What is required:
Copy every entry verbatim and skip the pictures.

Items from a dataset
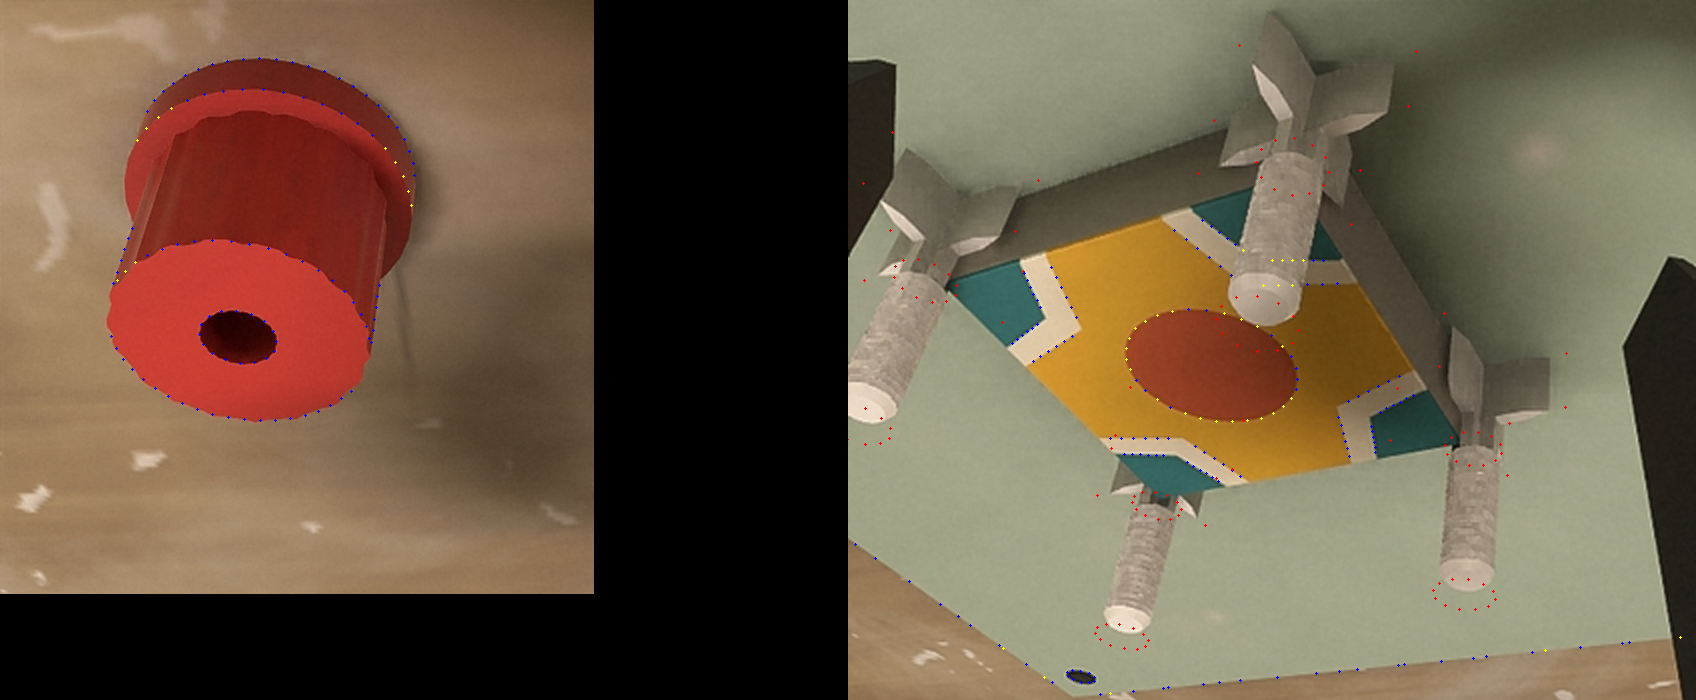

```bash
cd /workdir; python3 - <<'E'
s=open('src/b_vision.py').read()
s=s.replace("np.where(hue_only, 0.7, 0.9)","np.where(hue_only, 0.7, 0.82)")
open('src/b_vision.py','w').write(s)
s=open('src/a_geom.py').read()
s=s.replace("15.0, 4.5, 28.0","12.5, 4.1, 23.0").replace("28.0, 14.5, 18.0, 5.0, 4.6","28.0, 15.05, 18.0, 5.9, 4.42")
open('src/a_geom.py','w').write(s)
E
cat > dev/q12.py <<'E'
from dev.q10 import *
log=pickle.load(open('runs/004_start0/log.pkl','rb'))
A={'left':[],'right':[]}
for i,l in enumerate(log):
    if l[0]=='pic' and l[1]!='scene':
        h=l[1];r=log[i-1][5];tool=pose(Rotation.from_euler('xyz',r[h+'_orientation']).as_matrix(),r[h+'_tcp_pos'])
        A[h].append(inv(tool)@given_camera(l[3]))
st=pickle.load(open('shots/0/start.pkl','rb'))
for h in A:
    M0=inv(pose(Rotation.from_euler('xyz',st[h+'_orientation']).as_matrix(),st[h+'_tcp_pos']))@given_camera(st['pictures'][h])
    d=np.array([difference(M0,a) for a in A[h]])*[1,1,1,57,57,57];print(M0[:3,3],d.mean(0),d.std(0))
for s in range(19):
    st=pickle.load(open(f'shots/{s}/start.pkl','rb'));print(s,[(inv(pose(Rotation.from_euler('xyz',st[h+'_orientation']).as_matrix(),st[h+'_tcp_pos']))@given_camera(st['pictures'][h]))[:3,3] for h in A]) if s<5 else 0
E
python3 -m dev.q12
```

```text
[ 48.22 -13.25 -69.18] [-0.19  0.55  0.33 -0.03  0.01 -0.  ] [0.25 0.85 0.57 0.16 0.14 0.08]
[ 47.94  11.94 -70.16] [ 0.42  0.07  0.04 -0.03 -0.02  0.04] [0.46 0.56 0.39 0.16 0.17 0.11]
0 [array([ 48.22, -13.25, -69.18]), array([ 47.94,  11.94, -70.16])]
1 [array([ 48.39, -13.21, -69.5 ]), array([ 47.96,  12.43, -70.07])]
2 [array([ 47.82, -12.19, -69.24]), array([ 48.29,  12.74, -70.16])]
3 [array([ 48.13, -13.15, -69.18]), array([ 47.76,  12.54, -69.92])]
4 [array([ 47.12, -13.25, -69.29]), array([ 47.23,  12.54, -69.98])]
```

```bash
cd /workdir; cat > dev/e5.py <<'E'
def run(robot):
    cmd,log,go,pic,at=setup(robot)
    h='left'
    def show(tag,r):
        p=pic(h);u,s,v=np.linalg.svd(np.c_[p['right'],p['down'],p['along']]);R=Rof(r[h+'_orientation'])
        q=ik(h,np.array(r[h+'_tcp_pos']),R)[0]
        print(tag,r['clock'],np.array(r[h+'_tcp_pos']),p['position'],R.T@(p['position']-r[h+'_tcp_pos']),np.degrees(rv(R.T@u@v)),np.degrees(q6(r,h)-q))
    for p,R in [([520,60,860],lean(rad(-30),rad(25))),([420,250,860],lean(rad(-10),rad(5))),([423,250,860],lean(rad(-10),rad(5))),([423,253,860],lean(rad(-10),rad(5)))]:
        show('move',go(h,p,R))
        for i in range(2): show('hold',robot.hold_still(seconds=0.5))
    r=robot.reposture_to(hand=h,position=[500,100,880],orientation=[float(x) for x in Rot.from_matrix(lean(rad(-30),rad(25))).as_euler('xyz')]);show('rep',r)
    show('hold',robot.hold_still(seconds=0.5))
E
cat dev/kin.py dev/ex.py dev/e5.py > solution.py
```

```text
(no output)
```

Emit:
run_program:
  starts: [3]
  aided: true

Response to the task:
```bash
cd /workdir; python3 - <<'E'
s=open('src/b_vision.py').read()
s=s.replace("np.where(hue_only, 0.7, 0.9)","np.where(hue_only, 0.7, 0.82)")
open('src/b_vision.py','w').write(s)
s=open('src/a_geom.py').read()
s=s.replace("15.0, 4.5, 28.0","12.5, 4.1, 23.0").replace("28.0, 14.5, 18.0, 5.0, 4.6","28.0, 15.05, 18.0, 5.9, 4.42")
open('src/a_geom.py','w').write(s)
E
cat > dev/q12.py <<'E'
from dev.q10 import *
log=pickle.load(open('runs/004_start0/log.pkl','rb'))
A={'left':[],'right':[]}
for i,l in enumerate(log):
    if l[0]=='pic' and l[1]!='scene':
        h=l[1];r=log[i-1][5];tool=pose(Rotation.from_euler('xyz',r[h+'_orientation']).as_matrix(),r[h+'_tcp_pos'])
        A[h].append(inv(tool)@given_camera(l[3]))
st=pickle.load(open('shots/0/start.pkl','rb'))
for h in A:
    M0=inv(pose(Rotation.from_euler('xyz',st[h+'_orientation']).as_matrix(),st[h+'_tcp_pos']))@given_camera(st['pictures'][h])
    d=np.array([difference(M0,a) for a in A[h]])*[1,1,1,57,57,57];print(M0[:3,3],d.mean(0),d.std(0))
for s in range(19):
    st=pickle.load(open(f'shots/{s}/start.pkl','rb'));print(s,[(inv(pose(Rotation.from_euler('xyz',st[h+'_orientation']).as_matrix(),st[h+'_tcp_pos']))@given_camera(st['pictures'][h]))[:3,3] for h in A]) if s<5 else 0
E
python3 -m dev.q12
```

```text
[ 48.22 -13.25 -69.18] [-0.19  0.55  0.33 -0.03  0.01 -0.  ] [0.25 0.85 0.57 0.16 0.14 0.08]
[ 47.94  11.94 -70.16] [ 0.42  0.07  0.04 -0.03 -0.02  0.04] [0.46 0.56 0.39 0.16 0.17 0.11]
0 [array([ 48.22, -13.25, -69.18]), array([ 47.94,  11.94, -70.16])]
1 [array([ 48.39, -13.21, -69.5 ]), array([ 47.96,  12.43, -70.07])]
2 [array([ 47.82, -12.19, -69.24]), array([ 48.29,  12.74, -70.16])]
3 [array([ 48.13, -13.15, -69.18]), array([ 47.76,  12.54, -69.92])]
4 [array([ 47.12, -13.25, -69.29]), array([ 47.23,  12.54, -69.98])]
```

```bash
cd /workdir; cat > dev/e5.py <<'E'
def run(robot):
    cmd,log,go,pic,at=setup(robot)
    h='left'
    def show(tag,r):
        p=pic(h);u,s,v=np.linalg.svd(np.c_[p['right'],p['down'],p['along']]);R=Rof(r[h+'_orientation'])
        q=ik(h,np.array(r[h+'_tcp_pos']),R)[0]
        print(tag,r['clock'],np.array(r[h+'_tcp_pos']),p['position'],R.T@(p['position']-r[h+'_tcp_pos']),np.degrees(rv(R.T@u@v)),np.degrees(q6(r,h)-q))
    for p,R in [([520,60,860],lean(rad(-30),rad(25))),([420,250,860],lean(rad(-10),rad(5))),([423,250,860],lean(rad(-10),rad(5))),([423,253,860],lean(rad(-10),rad(5)))]:
        show('move',go(h,p,R))
        for i in range(2): show('hold',robot.hold_still(seconds=0.5))
    r=robot.reposture_to(hand=h,position=[500,100,880],orientation=[float(x) for x in Rot.from_matrix(lean(rad(-30),rad(25))).as_euler('xyz')]);show('rep',r)
    show('hold',robot.hold_still(seconds=0.5))
E
cat dev/kin.py dev/ex.py dev/e5.py > solution.py
```

```text
(no output)
```

Emit:
run_program:
  starts: [3]
  aided: true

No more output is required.